Bank’s appeal against refusal to dismiss £26m commercial action against it refused by Inner House

Bank’s appeal against refusal to dismiss £26m commercial action against it refused by Inner House

The Inner House of the Court of Session has refused an appeal by the Bank of Scotland against a commercial judge’s decision not to dismiss a £26 million action raised against it by an insolvent subsidiary alleging that it would not have gone insolvent but for the actions of the Bank as shadow director of the company.

DMWSHNZ Ltd and its liquidators raised the action seeking over £26 million from the defenders on the ground that they were shadow directors of the company in breach of their duties, or alternatively set out a case based on unjustified enrichment.

The appeal was heard by the Lord President, Lord Carloway, together with Lord Pentland and Lord Tyre. Borland KC appeared for the defenders and reclaimers, and D Thomson KC appeared for the pursuers and respondents.

Chain of persons

Until 2003, the first pursuer was a subsidiary company of the defenders, who were in turn a member of a group ultimately parented by HBOS plc. In 1998 the first pursuer sold its 100 per cent shareholding in a subsidiary called Countrywide Banking Corporation Ltd for NZ$850 million, giving rise to a tax liability the defenders wished to mitigate.

The defenders sought advice from Ernst & Young plc, which proposed a restructuring, Project Raindrop, under which some of the capital gains would be offset against the losses of an insolvent capital investment trust, GIIT. However, the scheme failed, leaving the company with a tax liability it had no funds to meet and resulting in members’ voluntary liquidation.

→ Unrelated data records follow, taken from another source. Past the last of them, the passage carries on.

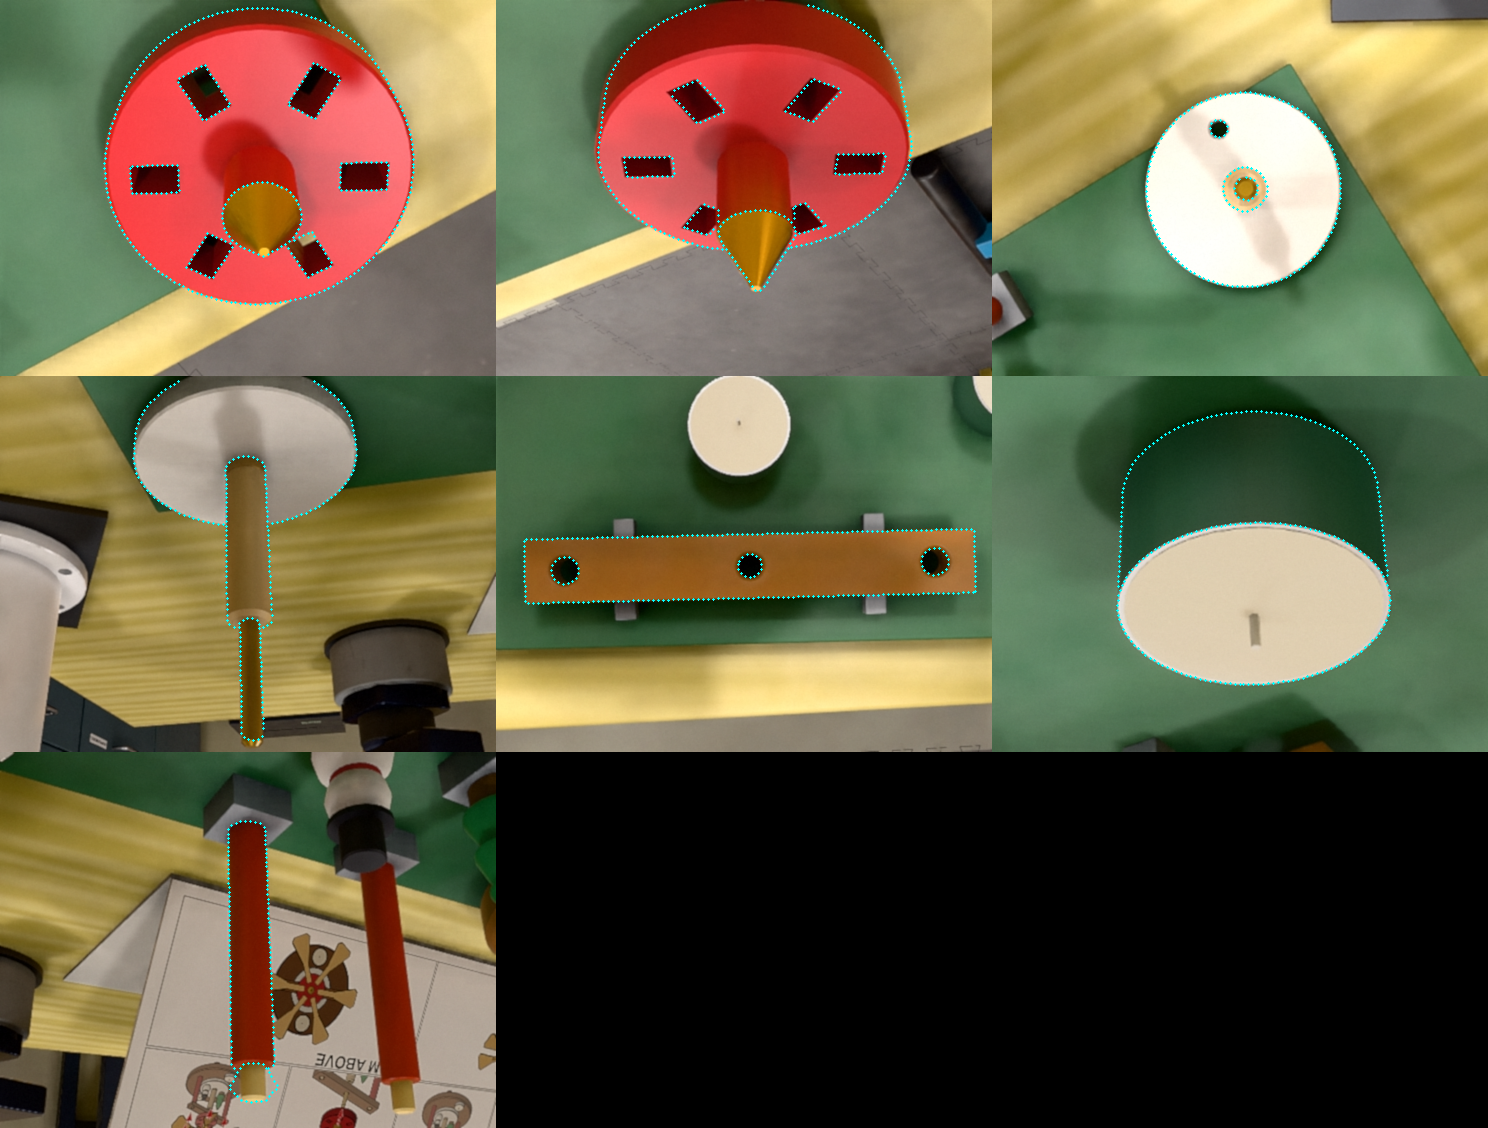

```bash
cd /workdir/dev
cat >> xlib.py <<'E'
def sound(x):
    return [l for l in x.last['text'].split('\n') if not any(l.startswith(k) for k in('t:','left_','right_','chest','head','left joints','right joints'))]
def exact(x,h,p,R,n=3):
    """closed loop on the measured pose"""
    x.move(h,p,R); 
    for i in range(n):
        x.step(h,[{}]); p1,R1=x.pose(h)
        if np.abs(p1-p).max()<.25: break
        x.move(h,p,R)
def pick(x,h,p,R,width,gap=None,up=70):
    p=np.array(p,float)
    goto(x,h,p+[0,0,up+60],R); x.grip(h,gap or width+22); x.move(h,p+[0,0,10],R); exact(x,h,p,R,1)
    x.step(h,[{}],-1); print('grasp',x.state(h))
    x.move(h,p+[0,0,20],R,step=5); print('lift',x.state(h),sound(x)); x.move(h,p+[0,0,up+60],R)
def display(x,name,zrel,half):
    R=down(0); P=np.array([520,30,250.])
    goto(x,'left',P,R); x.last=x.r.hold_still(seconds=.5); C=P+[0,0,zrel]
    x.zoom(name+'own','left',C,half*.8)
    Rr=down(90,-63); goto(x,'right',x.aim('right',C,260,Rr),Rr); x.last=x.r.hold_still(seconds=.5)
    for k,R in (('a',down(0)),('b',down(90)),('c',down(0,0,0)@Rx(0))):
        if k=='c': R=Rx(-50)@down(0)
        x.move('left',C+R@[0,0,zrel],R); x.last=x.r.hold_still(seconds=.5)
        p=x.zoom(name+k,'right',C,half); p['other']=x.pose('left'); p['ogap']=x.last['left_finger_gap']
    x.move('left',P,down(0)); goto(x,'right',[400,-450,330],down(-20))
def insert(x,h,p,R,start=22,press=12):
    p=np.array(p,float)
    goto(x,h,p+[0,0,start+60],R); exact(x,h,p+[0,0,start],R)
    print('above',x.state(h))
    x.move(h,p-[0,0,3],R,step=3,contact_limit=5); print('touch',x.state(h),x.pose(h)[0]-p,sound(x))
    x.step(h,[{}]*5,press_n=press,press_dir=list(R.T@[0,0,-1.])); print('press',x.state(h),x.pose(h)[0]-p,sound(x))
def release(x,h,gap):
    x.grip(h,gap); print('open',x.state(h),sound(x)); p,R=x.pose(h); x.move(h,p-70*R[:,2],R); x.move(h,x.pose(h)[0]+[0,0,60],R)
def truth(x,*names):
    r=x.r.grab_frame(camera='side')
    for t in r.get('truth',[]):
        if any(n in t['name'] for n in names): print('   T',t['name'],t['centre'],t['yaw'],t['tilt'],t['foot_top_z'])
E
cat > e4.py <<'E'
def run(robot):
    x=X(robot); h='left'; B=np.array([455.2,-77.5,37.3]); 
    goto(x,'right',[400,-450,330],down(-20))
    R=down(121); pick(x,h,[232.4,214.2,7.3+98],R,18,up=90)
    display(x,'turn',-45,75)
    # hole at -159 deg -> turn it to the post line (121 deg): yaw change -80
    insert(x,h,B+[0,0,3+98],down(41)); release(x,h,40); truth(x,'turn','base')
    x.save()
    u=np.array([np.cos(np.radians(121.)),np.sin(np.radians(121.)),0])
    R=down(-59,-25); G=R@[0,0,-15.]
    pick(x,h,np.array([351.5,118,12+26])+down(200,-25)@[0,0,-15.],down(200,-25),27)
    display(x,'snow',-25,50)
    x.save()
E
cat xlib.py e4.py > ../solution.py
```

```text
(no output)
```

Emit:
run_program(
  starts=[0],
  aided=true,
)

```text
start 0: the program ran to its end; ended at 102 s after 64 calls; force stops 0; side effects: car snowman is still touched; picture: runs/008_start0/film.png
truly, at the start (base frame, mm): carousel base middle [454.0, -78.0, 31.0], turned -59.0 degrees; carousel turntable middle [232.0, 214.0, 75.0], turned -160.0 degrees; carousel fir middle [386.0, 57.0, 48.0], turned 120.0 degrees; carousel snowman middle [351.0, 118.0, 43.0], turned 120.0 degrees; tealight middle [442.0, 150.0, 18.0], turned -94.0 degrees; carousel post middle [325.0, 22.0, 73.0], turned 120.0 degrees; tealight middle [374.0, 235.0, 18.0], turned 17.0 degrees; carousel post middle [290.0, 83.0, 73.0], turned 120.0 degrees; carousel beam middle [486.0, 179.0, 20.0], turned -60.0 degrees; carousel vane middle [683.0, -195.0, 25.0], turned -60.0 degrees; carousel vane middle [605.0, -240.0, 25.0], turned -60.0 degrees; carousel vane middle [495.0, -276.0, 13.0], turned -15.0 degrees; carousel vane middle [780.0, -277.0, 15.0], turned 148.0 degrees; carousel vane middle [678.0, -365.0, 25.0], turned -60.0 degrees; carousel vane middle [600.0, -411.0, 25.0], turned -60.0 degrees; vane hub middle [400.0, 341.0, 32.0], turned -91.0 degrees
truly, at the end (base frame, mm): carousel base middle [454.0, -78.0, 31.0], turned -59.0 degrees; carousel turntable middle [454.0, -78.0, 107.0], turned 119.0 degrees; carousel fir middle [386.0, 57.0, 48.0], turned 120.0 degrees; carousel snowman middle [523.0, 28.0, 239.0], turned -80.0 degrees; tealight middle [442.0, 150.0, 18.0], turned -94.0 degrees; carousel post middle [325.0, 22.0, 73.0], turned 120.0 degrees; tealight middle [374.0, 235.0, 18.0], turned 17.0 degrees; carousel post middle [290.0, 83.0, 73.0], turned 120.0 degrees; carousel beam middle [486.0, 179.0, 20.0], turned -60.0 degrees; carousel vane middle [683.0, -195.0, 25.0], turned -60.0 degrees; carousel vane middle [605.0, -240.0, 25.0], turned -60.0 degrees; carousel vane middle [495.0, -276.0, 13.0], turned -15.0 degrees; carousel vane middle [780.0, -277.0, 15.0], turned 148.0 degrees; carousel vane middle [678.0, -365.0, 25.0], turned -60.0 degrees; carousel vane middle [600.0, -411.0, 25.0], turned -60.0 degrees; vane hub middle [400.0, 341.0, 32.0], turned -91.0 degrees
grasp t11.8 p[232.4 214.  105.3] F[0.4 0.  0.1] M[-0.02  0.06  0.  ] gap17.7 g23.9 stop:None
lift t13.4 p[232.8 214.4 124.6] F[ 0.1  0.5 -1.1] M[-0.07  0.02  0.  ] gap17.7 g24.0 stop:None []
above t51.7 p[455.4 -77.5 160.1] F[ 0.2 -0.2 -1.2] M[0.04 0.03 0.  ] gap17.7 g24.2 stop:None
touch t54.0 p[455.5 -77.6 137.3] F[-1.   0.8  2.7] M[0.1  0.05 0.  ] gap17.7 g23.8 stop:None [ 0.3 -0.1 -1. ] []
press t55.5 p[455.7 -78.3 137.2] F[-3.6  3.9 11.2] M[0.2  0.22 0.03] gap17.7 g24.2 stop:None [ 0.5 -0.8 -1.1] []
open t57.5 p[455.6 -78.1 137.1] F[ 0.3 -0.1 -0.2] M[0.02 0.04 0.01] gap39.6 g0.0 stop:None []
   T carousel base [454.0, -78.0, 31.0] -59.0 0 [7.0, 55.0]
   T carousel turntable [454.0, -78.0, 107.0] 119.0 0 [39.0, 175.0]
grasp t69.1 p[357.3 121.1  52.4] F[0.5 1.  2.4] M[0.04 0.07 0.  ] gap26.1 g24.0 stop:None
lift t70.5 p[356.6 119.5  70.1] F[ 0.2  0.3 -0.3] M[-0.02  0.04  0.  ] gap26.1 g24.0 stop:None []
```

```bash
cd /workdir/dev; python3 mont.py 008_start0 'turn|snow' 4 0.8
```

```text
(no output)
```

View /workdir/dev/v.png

As part of this scheme, the pursuer purchased shares in a subsidiary of GIIT for the sum of £26,607,758.

In repelling the defenders’ case of irrelevancy, the commercial judge held that the pursuers had averred circumstances in which the defenders exercised real influence over the company capable of satisfying section 741(2) of the Companies Act 1985, as was in force at the material time. In respect of the unjustified enrichment case, he was unable to conclude that the pursuers’ case was bound to fail.

On behalf of the defenders, it was submitted that the key question was whether an instruction given to an administrative receiver appointed to the property of a company could amount to direction of the board of a second company of which the first was a corporate director. The commercial judge’s conclusion ignored the separate legal personalities of the different entities involved and amounted to an error of law.

For the pursuers it was submitted that members of Ernst & Young’s tax team were agents of the defenders, and as such it was the defenders who, through a chain of persons, ultimately instructed the corporate directors to implement the scheme. In respect of unjustified enrichment, the commercial judge was correct to conclude that in these circumstances the defenders might be held to have been enriched at the expense of the first pursuer.

Capable of justifying

Lord Tyre, delivering the opinion of the court, said of the shadow director case: “A peculiarity of the present case is that the company’s directors included no natural persons. It appeared to be the position of the defenders that in such circumstances the shadow director provisions could never apply to it, because any person exercising influence over the corporate directors would have a separate capacity to which their actings had to be attributed. Such an interpretation, if correct, would subvert the purpose of the legislation, even in its present form where at least one non-corporate director is required.”

He continued: “The pursuers’ case is summarised in their averments that ‘in implementing Project Raindrop, GIIT, GIIT 3, and latterly the [company] were controlled by the [receivers]. The [receivers] were, in implementing Project Raindrop, subject to the influence of and acting according to the instructions and directions of the defenders.’ The court agrees with the commercial judge’s view that the foregoing averments, if proved, are capable of justifying the conclusion that the defenders were a shadow director of the company.”

Turning to the unjustified enrichment case, Lord Tyre said: “Lord Rodger [in Shilliday v Smith (1998)] identified two situations in which property had to be restored: where property comes into someone’s hands on a particular basis which then ceases to exist; and where property comes into the person’s hands on the basis of some future event which fails to materialise.”

He concluded: “Whether the pursuers can bring the circumstances of the present case within these or any of the other circumstances in which the law provides a remedy for unjustified enrichment will be a matter for determination after proof.”

The reclaiming motion was therefore refused, and the court adhered to the interlocutor of the commercial judge, allowing a proof before answer.